Der Sprin­ter legt in einer Sekun­de etwa 10,44 Meter zurück. x2=20,88 – x2=41,76 – x2= 83,52 – x2=167,04 Meter in einer Sekun­de. Eine vier­ma­li­ge Ver­dop­pe­lung der Geschwin­dig­keit wür­de den Läu­fer in einer Sekun­de um fast die dop­pel­te Distanz über das Ziel hin­aus­schie­ßen las­sen. Bzw. ver­liert sich eine immer län­ge­re Strecke in immer kür­ze­rer Zeit.

Mit Pro­the­se: Der Welt­re­kord für die 100 Meter bei Sprin­tern mit Pro­the­se liegt im Bereich von 10,57 Sekun­den und wur­de von Jon­nie Pea­cock im Jahr 2012 auf­ge­stellt. Der genaue Rekord kann je nach Klas­si­fi­zie­rung (z. B. T43, T44) leicht vari­ie­ren.

Der Sprin­ter legt in einer Sekun­de 9,46 Meter zurück. x2=18,92- x2=37,84- x2= 75,68- x2=151,36 Meter in einer Sekun­de. Eine vier­ma­li­ge Ver­dop­pe­lung der Geschwin­dig­keit wür­de den Läu­fer in einer Sekun­de um bald die dop­pel­te Distanz über das Ziel hin­aus­schie­ßen las­sen. Bzw. es ver­liert sich eine immer län­ge­re Strecke in immer kür­ze­rer Zeit.

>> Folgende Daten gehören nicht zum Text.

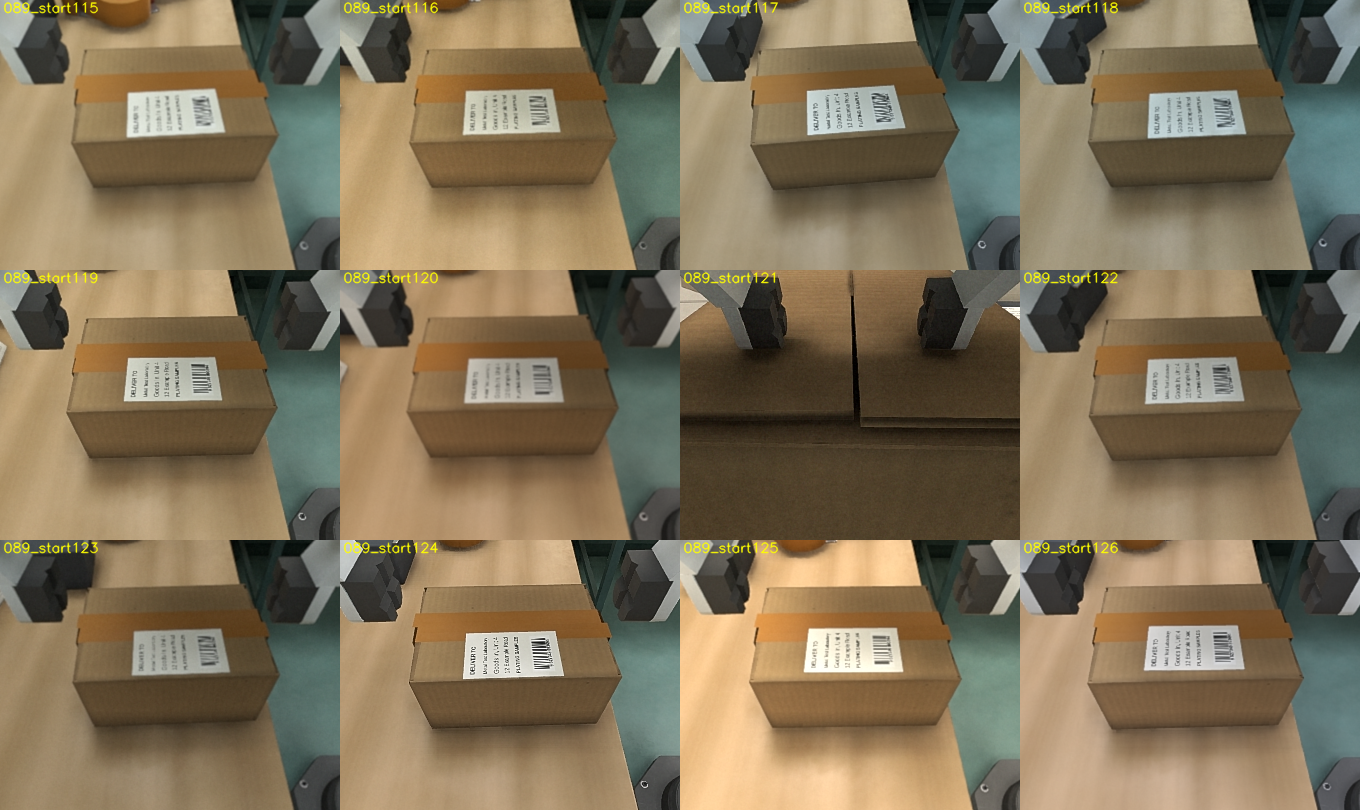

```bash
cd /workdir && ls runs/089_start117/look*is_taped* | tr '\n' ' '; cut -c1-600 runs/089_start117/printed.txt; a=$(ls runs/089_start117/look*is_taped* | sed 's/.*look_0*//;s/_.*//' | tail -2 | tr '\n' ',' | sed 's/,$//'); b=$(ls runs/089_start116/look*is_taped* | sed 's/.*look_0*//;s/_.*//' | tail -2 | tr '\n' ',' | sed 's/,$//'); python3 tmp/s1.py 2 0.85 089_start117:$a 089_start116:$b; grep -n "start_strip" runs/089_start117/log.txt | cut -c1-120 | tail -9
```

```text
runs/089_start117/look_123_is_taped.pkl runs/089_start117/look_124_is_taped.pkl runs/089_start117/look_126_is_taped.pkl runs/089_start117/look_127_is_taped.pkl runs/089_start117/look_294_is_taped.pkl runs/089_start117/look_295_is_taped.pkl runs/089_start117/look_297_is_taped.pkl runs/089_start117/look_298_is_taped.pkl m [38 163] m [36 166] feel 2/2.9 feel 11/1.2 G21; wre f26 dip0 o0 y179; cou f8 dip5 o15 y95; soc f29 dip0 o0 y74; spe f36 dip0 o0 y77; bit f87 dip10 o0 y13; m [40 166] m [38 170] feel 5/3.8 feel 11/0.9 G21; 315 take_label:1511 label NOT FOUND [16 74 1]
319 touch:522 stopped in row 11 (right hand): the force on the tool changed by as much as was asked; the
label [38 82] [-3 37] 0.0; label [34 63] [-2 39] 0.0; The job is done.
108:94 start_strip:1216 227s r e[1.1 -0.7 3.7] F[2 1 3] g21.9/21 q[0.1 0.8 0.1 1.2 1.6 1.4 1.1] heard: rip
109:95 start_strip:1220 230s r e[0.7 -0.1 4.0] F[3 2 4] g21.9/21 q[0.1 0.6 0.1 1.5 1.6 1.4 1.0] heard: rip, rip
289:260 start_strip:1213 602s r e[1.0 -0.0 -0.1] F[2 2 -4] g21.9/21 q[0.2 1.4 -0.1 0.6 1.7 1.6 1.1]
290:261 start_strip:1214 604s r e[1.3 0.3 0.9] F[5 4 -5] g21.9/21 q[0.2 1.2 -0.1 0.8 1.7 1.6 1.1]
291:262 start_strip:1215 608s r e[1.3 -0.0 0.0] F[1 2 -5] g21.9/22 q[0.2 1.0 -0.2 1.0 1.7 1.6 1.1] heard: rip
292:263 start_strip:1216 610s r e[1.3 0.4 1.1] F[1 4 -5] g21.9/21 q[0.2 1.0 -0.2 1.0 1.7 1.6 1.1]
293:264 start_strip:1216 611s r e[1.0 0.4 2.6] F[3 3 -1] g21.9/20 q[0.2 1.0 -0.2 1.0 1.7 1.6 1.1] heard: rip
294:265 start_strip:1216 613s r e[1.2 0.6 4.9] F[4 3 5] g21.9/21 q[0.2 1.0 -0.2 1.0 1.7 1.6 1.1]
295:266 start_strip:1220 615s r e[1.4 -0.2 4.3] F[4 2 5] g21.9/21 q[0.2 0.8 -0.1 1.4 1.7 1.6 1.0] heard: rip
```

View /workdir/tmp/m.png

Welt­re­kor­de im 400-Meter-Sprint, Unter­schied noch 0,3m/s
ohne Pro­the­se: 9,30 Meter pro Sekun­de; etwa 9,30m/s
mit Pro­the­se: 9,00 Meter pro Sekun­de; etwa 9,0m/s

Bald sind die Para­lym­pics den gewöhn­li­chen über­le­gen und auf dem Weg in eine ganz sacht, natür­lich und human vor­an­stre­ben­de Cybor­gi­sie­rung.

Kann man sagen, sekünd­lich wird Strecke über­sprun­gen? Ent­wer­tet, abge­hängt, zum Unort?

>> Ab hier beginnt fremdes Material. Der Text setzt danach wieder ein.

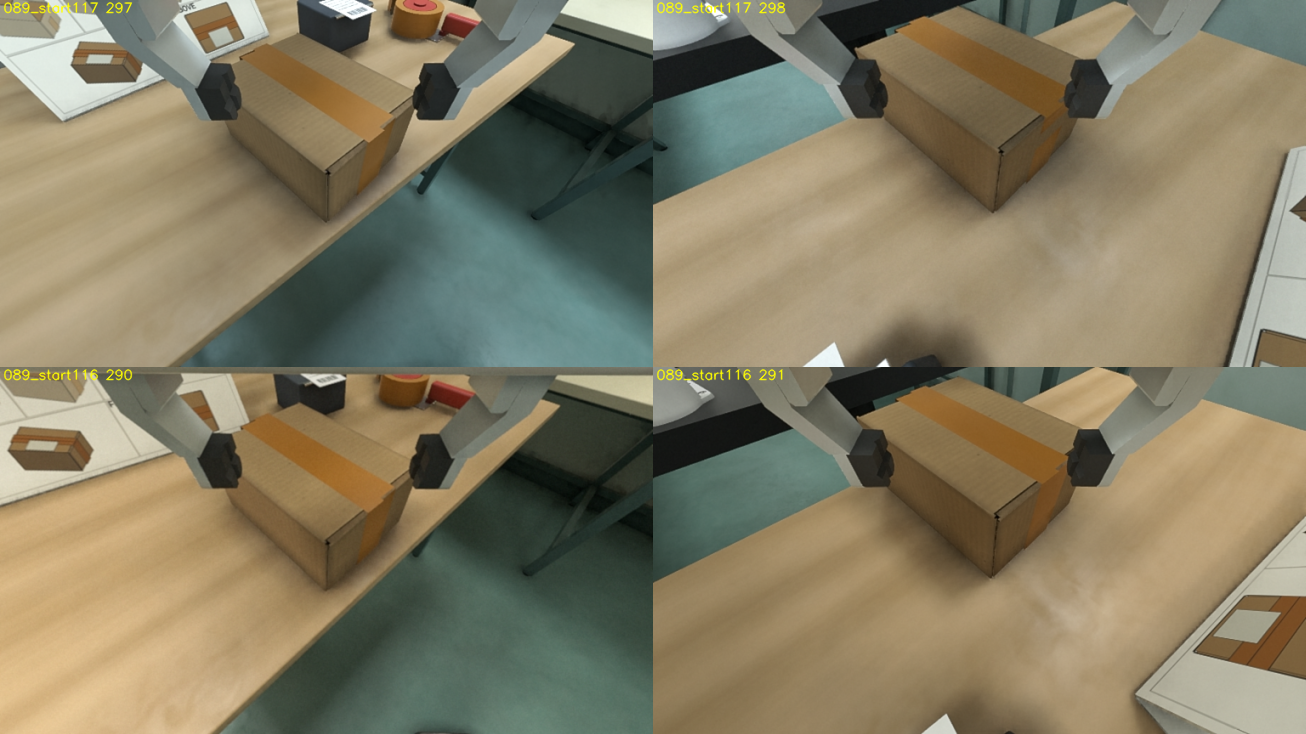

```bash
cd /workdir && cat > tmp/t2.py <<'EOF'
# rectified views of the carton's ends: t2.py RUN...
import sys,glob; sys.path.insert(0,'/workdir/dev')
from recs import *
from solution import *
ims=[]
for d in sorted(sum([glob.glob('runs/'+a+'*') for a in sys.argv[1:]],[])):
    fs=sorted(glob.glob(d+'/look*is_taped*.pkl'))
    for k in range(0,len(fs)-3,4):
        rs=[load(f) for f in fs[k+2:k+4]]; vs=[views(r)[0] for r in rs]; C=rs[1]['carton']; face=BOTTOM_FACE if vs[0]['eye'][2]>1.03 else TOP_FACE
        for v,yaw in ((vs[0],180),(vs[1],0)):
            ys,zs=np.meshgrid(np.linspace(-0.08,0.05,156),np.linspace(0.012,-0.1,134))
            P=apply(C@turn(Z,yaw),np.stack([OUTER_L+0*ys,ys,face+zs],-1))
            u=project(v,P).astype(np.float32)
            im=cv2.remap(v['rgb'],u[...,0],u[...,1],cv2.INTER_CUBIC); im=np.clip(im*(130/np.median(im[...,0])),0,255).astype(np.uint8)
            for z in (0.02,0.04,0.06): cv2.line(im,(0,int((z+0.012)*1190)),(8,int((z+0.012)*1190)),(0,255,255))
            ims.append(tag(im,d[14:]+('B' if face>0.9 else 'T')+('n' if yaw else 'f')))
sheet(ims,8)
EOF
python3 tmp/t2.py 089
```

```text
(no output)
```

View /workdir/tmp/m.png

In der Ten­denz läuft das auf eine Kör­per- und Raum­er­fah­rung hin­aus, wie bei Gedan­ken­sprün­gen, Film­schnitt, die Ver­kür­zung von U‑Bahntunneln auf Null, end­lich einem Sprint­bea­men als (Her-)Ausnahmeerfahrung.

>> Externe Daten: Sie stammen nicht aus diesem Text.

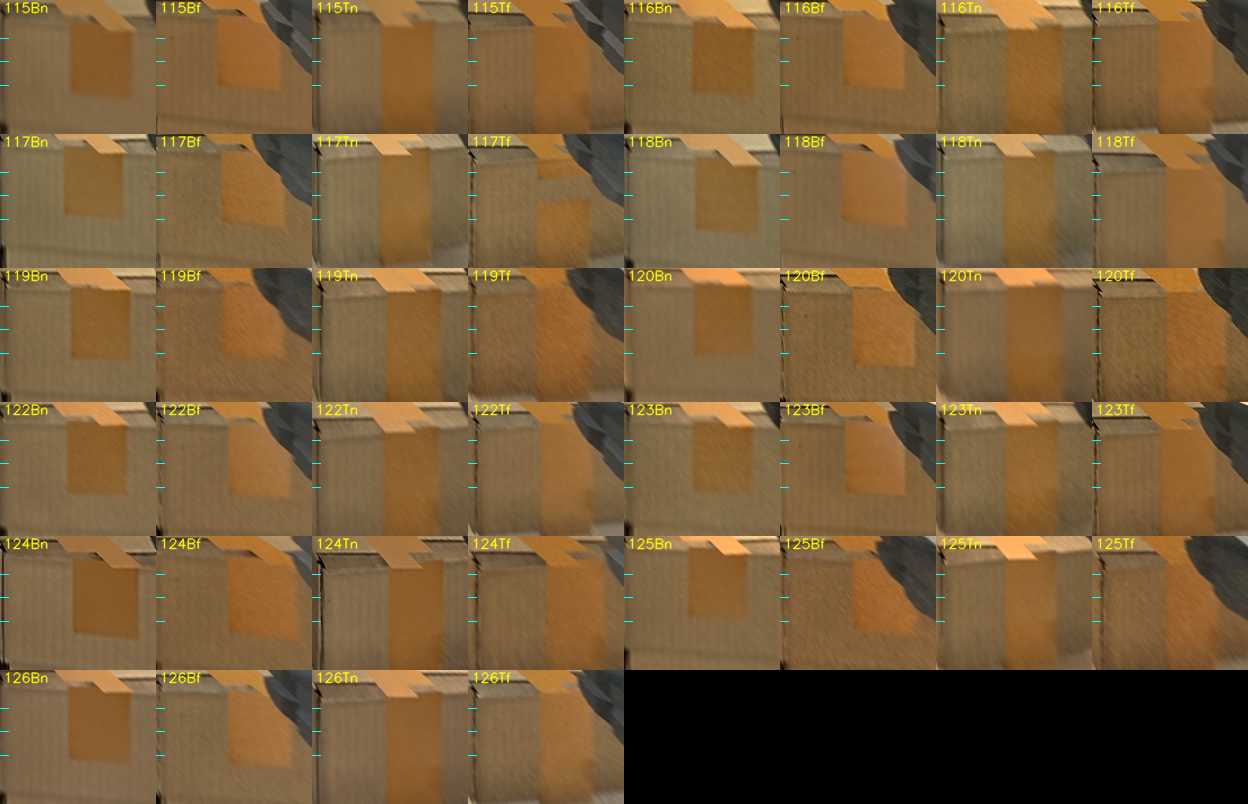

— Viel­leicht, da Sport durch­aus wie die Kunst dem Selbst­zweck hul­digt, berei­tet sich hier eine Gesell­schaft von Träu­mern vor, die dem Hier vom Jetzt immer schon ent­flo­hen sogar vor­aus ist.

Ohne HIER.

installiert zwei Gläser, halbvoll mit Salzlake 1
… instal­liert zwei Glä­ser halb­voll Lake, gesät­tig­te NaCl-Lösung.
H & J Video Detail 2, mit Lake zur Hälfte füllen

Ich möch­te dem von­sei­ten des Jetzt vom Hier ent­ge­gen­kom­men und habe zum Träu­men mit­ge­bracht.

Ich instal­lie­re zwei Trink­glä­ser je halb­voll mit Salz­was­ser, neben­ein­an­der direkt vor mir, zum Publi­kum hin.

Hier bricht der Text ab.